||An old house built in the 1900s, with high ceilings and large base boards is where Karen Rummell, OD, set up her Toronto-based practice in 1982. Nestled in the heart of a neighborhood called “The Beaches,” the practice attracts “an eccentric group of residents who are interested in doing shopping in the area,” says Dr. Rummell. |
| By 1998, the practice was booming, but the house needed something more. Dr. Rummell built an extension to create a larger dispensary. |
With more room to work with, something had to be done with the displays to make the modern addition part of the home. “Our displays were old fashioned and not very nice,” says Dr. Rummell. “I tried for years to think of something funky to do with the displays, even before the addition. I was resisting like crazy having to call upon one of the design people for the displays.”
But, Concord, Ontario-based Modular Design rose to the challenge of creating a retailing environment to sell upscale, trendy frame styles in this old, well-established community.

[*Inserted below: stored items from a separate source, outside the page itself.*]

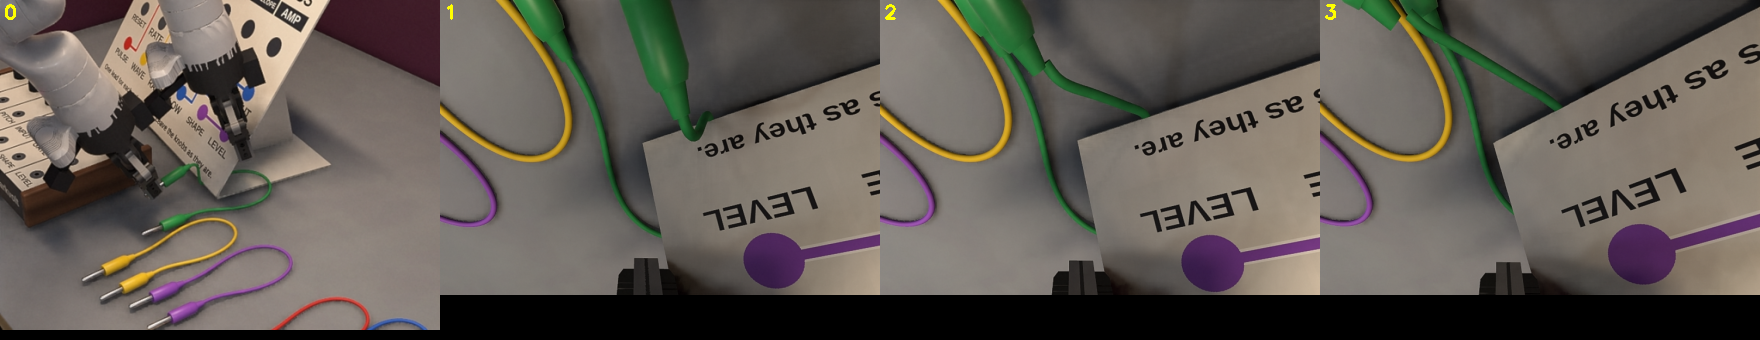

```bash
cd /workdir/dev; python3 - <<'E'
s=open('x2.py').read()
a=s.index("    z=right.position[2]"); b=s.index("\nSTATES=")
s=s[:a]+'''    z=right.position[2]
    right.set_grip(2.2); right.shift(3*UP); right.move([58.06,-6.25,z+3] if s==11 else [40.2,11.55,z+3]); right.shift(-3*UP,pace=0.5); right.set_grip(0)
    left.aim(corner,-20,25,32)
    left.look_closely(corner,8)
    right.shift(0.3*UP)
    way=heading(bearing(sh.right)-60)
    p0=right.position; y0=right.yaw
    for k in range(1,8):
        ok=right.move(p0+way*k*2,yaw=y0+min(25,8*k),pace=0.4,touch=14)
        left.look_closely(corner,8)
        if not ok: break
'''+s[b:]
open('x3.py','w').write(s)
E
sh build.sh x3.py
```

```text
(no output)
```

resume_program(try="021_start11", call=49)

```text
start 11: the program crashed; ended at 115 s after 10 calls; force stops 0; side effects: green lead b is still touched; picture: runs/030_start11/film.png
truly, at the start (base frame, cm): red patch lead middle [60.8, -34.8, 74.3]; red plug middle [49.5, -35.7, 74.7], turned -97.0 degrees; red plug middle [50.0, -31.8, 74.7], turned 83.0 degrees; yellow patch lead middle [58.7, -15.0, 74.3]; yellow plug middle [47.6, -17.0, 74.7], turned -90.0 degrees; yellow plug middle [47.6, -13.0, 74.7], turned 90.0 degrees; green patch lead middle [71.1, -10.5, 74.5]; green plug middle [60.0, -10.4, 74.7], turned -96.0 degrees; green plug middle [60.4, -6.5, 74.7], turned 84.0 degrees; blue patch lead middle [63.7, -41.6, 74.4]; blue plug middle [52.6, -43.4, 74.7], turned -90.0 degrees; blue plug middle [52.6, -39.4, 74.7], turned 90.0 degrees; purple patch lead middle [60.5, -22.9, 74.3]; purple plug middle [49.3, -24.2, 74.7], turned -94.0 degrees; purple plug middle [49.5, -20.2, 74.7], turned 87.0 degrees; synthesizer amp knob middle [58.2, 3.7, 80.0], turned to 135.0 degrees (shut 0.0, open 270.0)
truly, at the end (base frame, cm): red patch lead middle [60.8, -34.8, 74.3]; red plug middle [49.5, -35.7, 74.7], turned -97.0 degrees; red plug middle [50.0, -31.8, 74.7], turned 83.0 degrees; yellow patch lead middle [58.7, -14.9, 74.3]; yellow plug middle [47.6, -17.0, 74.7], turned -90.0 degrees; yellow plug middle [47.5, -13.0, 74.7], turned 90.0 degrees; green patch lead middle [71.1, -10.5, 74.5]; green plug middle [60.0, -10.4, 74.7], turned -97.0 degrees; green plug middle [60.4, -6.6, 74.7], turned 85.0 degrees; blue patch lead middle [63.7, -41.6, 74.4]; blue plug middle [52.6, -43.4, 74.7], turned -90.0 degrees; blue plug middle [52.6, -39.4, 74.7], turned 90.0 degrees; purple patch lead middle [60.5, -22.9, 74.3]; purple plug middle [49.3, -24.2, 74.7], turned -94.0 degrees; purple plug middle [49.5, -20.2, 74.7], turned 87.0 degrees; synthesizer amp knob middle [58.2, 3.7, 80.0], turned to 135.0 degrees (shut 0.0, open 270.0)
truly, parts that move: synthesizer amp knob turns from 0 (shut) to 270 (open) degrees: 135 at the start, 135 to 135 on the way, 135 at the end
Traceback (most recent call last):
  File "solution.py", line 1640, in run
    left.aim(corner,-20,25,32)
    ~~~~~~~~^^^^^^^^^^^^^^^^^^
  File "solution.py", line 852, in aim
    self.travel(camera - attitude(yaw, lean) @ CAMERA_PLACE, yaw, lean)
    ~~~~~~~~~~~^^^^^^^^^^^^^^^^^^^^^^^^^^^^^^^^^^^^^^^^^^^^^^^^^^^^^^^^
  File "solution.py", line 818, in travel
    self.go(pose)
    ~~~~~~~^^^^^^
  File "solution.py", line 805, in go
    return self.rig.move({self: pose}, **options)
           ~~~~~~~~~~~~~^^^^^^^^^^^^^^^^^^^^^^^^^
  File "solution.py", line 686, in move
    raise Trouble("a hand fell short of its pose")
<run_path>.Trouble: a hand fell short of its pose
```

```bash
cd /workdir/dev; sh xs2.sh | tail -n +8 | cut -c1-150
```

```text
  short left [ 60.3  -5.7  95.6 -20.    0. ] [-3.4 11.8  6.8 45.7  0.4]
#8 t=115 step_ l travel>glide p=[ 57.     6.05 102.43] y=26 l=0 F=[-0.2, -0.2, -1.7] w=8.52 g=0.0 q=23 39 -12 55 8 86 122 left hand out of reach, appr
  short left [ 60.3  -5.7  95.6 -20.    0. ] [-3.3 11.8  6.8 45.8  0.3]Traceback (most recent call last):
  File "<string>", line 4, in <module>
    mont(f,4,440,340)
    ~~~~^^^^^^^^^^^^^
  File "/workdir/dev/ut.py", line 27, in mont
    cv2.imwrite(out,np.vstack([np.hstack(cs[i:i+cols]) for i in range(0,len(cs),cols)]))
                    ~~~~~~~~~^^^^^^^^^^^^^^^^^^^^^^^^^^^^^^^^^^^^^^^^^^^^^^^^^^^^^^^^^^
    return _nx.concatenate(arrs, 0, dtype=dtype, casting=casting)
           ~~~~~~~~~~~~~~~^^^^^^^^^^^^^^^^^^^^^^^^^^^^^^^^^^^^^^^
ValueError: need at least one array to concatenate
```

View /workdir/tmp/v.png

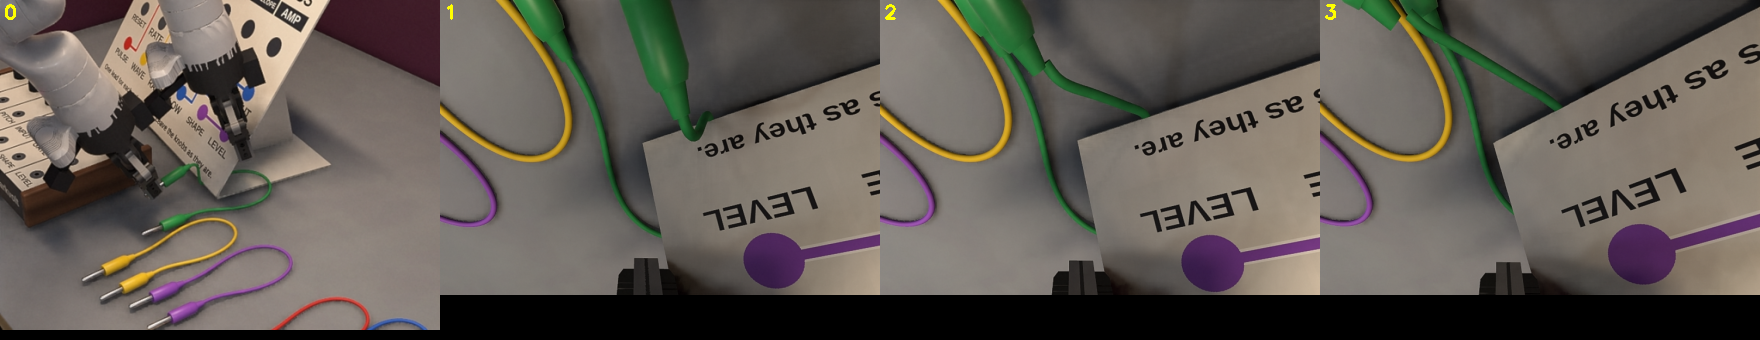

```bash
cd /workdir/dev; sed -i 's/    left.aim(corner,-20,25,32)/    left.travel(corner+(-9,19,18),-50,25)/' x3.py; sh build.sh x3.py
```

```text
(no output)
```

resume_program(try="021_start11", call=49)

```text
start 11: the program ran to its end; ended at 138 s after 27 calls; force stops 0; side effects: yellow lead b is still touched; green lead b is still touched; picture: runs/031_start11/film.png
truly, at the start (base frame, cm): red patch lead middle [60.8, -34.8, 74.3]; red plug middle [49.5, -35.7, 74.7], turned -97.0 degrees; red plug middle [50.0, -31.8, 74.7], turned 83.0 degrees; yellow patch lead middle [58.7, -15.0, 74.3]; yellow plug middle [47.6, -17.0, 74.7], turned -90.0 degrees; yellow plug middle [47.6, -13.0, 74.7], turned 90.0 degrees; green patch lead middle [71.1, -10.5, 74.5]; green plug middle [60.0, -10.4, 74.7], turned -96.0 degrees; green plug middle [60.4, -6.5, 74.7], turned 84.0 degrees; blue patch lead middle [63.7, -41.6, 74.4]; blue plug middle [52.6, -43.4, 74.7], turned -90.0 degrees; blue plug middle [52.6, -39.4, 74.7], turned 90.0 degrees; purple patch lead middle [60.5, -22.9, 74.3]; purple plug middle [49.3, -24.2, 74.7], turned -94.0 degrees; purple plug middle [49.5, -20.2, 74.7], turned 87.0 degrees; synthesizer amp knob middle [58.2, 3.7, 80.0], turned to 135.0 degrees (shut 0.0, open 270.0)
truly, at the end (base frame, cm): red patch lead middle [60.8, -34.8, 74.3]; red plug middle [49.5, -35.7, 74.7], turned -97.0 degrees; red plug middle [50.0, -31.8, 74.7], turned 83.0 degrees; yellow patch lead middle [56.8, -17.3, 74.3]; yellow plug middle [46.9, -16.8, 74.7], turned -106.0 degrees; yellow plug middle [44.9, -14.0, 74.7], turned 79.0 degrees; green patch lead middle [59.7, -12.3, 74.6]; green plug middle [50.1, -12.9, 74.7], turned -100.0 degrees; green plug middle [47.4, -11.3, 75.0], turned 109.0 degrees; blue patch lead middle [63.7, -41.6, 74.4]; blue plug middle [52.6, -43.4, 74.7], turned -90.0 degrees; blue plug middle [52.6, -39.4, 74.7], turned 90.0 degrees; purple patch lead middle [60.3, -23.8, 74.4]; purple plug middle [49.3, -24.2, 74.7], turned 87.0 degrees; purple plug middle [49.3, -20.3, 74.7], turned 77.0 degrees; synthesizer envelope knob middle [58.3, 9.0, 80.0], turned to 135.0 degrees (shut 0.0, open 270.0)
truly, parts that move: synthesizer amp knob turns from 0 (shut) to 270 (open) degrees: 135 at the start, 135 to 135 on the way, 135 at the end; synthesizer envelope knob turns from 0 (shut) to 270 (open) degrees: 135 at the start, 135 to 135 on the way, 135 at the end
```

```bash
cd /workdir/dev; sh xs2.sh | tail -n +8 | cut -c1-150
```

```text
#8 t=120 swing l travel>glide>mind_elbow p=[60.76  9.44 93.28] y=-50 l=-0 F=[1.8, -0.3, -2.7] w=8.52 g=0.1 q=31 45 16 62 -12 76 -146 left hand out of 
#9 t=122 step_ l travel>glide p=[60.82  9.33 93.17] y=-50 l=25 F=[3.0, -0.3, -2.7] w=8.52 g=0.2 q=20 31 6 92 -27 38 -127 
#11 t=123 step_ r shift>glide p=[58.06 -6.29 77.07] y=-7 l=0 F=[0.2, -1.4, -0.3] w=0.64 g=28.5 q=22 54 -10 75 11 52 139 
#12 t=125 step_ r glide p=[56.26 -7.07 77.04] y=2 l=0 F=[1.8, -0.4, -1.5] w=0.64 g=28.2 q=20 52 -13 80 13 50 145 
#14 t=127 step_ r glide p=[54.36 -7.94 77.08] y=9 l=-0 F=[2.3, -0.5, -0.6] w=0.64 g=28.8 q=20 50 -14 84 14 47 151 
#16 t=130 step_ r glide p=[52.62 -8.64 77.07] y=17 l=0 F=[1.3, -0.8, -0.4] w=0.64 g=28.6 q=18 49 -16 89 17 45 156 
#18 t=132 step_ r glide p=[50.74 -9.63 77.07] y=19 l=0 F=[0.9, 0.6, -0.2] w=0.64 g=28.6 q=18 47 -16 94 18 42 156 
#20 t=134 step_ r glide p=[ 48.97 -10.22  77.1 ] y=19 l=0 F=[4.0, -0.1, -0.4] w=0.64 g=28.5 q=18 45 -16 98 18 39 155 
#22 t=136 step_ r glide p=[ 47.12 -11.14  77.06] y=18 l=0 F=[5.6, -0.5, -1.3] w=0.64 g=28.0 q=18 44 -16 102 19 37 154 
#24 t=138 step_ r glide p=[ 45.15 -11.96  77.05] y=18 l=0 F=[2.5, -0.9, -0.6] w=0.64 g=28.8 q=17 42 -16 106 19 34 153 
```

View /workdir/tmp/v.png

Taking inspiration from a large gilded mirror hanging in the dispensary, Modular Design chose gilded picture frames to use around its display panels to create an art gallery effect in the dispensary sure to keep the interest of the artsy, creative clientele. The actual display panels are individual frame boards that allow for easy movement of the frames and have the ability to change the number of frames displayed without looking barren or overcrowded. “The displays work well, are easy to use and versatile,” notes Dr. Rummell. “With Modular’s displays, you don’t have to display too many frames for it to look good, but you can if you need to.”